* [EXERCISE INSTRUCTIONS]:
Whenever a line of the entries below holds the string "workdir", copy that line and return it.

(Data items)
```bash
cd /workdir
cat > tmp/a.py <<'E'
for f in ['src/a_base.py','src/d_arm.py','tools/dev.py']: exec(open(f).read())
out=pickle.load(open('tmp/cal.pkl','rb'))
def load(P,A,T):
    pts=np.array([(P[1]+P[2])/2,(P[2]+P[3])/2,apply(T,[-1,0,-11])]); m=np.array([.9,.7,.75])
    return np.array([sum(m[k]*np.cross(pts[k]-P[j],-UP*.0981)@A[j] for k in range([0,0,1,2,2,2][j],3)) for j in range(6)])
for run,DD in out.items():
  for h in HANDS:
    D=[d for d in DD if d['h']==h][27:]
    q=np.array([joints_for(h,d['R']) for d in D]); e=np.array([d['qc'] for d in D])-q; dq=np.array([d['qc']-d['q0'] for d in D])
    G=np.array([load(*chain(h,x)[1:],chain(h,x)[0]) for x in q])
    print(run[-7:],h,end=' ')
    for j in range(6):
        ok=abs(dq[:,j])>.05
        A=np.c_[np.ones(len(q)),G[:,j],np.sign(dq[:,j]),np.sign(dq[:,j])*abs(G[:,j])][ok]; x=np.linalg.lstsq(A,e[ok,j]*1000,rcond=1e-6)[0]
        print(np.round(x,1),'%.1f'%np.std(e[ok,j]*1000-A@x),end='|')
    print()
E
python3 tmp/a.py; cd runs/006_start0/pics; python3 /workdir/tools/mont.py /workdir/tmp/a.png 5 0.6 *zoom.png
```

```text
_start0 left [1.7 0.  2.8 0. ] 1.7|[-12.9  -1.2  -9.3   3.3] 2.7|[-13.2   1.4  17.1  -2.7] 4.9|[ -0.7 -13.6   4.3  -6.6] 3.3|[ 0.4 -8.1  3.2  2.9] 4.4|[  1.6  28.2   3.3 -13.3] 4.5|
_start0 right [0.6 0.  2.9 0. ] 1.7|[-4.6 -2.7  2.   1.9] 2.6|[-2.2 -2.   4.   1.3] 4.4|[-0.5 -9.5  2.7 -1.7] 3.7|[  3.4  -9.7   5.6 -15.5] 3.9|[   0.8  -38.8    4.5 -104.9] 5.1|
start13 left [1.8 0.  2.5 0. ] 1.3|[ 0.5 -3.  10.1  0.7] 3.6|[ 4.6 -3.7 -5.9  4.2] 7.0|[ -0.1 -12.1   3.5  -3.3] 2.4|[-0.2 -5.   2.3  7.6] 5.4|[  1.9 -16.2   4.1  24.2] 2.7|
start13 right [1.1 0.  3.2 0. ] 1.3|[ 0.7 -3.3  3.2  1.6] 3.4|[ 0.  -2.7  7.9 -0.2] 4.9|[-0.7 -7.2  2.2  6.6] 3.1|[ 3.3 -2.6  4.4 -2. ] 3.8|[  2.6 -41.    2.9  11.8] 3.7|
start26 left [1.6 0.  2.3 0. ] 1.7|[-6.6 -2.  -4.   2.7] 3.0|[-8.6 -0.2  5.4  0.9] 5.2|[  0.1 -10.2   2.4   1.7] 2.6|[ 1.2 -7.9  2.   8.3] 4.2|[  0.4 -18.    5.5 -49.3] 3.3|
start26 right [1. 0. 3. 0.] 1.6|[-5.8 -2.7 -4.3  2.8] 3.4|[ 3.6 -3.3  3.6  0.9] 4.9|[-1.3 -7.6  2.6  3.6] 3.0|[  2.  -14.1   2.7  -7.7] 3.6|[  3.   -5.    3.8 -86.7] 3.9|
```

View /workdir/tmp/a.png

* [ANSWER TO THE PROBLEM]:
cd /workdir
python3 tmp/a.py; cd runs/006_start0/pics; python3 /workdir/tools/mont.py /workdir/tmp/a.png 5 0.6 *zoom.png
View /workdir/tmp/a.png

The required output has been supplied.